Current tests for the British and South African coronavirus variants are either expensive, time-consuming, or indirect. BGU scientists have developed a direct rapid cost-effective test that successfully identifies the British or South African variant. The tests reduce the time needed to determine whether an infection is caused by a variant from days to hours.
Their findings were just published on the preprint digital archive MedRxiv.
The current standard for coronavirus variants testing is sequencing the entire virus genome, which is expensive and time-consuming. Now, Dr. Karin Yaniv and Dr. Eden Ozer, under the supervision of Prof. Ariel Kushmaro, have developed two RT-qPCR rapid tests based on the gene deletion that differentiates the variants from the original SARS-CoV-2 strain.
The team tried their tests on sewage samples from Beer-Sheva and successfully detected the British variant and not the South African one, which corresponded to the variants prevalent in Israel at the time.

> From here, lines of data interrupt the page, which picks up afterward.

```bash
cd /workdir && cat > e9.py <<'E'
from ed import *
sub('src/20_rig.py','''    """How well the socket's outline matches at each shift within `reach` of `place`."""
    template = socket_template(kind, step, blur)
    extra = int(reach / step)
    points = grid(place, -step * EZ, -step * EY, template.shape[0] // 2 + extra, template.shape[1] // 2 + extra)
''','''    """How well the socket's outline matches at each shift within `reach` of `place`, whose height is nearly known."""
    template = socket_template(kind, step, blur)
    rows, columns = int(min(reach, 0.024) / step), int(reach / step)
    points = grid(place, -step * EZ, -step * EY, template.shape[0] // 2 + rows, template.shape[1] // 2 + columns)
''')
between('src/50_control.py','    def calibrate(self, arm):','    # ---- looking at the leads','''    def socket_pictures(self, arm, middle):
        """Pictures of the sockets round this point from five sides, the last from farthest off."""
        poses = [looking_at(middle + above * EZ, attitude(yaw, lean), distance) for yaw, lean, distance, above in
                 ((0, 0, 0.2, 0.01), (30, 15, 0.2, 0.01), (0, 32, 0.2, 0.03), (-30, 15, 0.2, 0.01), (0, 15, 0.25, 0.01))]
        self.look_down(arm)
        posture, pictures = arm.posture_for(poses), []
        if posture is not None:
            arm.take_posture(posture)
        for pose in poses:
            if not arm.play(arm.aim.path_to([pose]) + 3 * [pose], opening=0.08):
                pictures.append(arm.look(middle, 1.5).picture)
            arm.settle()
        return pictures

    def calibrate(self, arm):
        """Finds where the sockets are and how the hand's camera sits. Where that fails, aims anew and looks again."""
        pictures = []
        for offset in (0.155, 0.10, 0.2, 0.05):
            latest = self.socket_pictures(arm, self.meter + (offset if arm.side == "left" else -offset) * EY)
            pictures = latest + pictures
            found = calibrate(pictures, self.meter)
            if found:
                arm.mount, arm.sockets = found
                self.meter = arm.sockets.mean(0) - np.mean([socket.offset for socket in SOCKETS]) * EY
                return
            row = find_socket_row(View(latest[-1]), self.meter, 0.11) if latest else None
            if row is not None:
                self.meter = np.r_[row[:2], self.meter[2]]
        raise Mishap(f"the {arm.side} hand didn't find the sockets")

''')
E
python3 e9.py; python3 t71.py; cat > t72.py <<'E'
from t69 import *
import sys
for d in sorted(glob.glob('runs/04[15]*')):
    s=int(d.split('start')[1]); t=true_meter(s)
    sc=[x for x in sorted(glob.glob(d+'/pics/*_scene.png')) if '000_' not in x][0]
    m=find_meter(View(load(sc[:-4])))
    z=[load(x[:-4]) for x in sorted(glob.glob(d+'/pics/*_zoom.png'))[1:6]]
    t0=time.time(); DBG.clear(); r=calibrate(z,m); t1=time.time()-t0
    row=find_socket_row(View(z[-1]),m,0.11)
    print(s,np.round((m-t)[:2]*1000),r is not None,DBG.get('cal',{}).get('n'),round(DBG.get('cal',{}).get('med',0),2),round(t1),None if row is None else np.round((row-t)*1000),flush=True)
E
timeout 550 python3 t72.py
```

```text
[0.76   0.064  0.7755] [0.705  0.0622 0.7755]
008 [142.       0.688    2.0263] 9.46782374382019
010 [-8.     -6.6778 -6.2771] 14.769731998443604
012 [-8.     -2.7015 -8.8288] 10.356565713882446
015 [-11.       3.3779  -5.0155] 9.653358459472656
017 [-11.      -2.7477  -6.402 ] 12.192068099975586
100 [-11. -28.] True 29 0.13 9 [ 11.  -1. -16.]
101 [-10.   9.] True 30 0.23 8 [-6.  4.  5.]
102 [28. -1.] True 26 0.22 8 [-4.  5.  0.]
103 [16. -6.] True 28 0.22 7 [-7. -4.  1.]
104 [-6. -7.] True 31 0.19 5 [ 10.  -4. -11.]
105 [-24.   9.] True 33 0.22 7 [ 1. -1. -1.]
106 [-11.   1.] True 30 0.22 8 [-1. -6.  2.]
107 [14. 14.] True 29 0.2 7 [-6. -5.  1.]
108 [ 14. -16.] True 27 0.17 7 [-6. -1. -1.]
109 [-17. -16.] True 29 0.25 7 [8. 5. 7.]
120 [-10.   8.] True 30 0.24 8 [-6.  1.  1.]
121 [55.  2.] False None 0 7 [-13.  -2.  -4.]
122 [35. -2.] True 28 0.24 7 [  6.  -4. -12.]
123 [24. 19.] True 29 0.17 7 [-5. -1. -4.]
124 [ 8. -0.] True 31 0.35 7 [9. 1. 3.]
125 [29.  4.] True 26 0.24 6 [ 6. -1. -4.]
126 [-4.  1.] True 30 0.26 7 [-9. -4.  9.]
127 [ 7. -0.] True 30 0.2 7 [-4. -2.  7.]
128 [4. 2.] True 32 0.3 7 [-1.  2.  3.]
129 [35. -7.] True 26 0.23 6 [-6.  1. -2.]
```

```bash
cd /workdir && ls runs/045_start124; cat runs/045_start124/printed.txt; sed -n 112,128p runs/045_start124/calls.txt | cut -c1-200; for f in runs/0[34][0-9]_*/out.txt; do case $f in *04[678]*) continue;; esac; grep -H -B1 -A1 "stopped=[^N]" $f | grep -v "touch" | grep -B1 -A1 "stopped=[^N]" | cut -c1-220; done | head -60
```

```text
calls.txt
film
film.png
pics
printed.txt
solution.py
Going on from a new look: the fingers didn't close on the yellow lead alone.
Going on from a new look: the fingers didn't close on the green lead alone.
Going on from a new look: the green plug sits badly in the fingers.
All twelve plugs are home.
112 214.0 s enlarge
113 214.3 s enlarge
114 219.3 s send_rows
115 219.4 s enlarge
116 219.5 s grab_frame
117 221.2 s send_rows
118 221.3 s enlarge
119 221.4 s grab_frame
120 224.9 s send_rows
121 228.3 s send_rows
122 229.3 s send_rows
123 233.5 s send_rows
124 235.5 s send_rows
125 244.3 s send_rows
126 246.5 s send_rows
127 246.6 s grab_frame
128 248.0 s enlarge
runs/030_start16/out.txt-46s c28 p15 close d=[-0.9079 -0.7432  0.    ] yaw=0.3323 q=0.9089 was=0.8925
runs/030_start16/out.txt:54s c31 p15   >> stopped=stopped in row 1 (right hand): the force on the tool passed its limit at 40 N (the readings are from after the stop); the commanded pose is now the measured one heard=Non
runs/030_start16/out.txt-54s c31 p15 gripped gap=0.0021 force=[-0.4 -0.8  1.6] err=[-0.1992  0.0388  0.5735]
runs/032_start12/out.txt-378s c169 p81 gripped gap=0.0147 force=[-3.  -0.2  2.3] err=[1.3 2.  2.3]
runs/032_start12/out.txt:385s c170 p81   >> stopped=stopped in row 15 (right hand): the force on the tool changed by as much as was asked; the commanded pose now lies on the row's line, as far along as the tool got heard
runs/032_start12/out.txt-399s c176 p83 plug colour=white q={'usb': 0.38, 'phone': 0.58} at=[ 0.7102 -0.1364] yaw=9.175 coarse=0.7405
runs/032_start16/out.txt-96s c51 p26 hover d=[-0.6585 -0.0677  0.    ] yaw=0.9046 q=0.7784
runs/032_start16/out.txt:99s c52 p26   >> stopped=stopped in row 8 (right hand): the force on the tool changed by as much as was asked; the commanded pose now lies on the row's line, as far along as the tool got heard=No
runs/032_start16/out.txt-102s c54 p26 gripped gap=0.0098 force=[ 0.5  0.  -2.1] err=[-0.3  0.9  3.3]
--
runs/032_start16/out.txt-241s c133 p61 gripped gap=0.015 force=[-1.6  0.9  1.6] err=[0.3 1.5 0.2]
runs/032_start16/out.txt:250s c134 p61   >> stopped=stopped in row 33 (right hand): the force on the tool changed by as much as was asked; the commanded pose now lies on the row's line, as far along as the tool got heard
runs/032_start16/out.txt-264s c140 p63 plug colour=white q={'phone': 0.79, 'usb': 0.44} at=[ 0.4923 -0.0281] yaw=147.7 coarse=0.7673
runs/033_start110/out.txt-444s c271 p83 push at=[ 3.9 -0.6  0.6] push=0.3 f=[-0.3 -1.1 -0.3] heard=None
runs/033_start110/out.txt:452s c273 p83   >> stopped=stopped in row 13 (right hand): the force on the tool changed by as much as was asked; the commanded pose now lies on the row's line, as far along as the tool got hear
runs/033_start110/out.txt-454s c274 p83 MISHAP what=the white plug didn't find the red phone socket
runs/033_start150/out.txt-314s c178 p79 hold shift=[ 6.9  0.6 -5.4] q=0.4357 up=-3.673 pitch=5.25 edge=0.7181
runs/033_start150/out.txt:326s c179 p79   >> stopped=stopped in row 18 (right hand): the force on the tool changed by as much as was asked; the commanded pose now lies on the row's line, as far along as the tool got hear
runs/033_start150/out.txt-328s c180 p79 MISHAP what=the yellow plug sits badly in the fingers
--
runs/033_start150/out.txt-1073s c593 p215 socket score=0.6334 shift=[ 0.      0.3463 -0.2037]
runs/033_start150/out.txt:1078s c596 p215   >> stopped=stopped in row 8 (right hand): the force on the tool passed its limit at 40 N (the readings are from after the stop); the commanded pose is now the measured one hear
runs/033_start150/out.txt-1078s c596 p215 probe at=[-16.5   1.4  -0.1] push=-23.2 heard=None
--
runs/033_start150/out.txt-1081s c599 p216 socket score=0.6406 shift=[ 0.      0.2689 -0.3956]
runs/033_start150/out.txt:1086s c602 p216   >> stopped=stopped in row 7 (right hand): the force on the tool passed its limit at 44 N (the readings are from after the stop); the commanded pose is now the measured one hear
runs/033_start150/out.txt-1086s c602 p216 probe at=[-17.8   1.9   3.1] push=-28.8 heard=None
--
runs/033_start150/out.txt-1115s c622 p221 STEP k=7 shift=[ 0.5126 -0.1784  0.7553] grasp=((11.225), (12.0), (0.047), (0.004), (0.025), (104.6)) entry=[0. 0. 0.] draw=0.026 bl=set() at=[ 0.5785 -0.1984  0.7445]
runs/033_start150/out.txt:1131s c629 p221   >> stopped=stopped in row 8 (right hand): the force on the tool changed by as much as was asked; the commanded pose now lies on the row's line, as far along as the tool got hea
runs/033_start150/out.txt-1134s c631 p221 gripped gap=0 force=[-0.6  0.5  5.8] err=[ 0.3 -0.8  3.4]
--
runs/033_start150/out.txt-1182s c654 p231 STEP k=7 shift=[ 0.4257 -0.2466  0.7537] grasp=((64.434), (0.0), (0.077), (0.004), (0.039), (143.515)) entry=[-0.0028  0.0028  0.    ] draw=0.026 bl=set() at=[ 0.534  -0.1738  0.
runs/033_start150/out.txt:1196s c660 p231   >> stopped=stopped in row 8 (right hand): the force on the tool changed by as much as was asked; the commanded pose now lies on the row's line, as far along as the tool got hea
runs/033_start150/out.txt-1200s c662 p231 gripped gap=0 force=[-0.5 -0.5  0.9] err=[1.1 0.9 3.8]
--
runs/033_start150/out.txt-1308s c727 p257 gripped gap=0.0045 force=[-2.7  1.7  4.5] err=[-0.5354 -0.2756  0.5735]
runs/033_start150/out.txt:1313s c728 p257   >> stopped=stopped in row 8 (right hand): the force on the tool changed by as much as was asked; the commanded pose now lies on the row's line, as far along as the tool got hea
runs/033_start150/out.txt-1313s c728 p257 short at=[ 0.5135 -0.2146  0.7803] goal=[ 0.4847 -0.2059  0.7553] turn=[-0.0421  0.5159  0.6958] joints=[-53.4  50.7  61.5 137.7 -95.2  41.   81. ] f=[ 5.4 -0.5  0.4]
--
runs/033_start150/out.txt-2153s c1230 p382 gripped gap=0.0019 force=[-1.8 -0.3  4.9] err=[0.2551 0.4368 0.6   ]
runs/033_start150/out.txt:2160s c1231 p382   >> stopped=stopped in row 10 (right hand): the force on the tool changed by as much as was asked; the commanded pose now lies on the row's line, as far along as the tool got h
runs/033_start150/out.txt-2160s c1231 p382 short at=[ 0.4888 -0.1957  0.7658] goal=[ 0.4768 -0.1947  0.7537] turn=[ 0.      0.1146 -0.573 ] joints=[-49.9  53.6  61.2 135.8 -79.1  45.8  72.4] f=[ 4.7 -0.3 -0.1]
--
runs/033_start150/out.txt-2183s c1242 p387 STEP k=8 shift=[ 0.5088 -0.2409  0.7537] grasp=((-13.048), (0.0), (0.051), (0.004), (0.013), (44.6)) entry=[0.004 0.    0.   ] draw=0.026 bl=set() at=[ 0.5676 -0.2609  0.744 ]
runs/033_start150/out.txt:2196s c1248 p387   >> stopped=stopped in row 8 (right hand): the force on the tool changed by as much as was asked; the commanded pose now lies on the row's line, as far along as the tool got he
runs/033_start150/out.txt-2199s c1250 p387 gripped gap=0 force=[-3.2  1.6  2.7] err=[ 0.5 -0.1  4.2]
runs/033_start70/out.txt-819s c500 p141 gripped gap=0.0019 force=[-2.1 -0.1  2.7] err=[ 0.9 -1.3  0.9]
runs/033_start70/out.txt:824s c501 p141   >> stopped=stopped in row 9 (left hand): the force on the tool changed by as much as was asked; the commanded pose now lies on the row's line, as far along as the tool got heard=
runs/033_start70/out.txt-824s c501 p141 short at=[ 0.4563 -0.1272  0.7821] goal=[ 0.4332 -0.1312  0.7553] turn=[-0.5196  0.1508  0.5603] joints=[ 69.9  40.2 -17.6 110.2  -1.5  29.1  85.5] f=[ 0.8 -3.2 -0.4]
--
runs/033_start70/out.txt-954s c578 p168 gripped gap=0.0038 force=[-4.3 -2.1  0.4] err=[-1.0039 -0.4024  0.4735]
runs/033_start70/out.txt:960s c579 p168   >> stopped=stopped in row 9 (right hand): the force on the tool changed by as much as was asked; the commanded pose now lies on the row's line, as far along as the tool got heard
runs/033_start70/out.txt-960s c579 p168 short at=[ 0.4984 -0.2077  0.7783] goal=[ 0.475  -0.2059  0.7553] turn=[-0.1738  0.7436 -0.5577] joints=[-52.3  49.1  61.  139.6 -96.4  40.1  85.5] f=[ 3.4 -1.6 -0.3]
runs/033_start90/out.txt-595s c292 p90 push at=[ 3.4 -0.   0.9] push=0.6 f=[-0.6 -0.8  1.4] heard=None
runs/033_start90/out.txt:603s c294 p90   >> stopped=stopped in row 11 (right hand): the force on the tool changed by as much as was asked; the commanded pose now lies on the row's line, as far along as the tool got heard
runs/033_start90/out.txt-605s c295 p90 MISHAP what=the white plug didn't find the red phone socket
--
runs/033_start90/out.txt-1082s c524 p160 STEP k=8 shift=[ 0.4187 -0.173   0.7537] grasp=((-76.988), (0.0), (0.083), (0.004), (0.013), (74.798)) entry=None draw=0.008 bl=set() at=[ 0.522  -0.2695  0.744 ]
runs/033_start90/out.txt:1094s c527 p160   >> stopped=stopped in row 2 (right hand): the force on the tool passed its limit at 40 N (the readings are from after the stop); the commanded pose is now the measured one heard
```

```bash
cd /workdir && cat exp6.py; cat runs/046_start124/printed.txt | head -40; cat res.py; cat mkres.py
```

"My lab has been working hard throughout this pandemic to provide early warning and detection tools. Our detection system of corona in wastewater successfully completed a pilot program in 14 cities around Israel," says Prof. Kushmaro, "We continue to refine our research in service to humankind."
Dr. Yaniv and Prof. Kushmaro are members of the Environmental Biotechnology Lab and the Avram and Stella Goldstein-Goren Goren Department of Biotechnology Engineering?. Dr. Ozer is a member of the Department of Life Sciences. Additional researchers include Noam Plotkin and Nikhil Suresh Bhandarkar.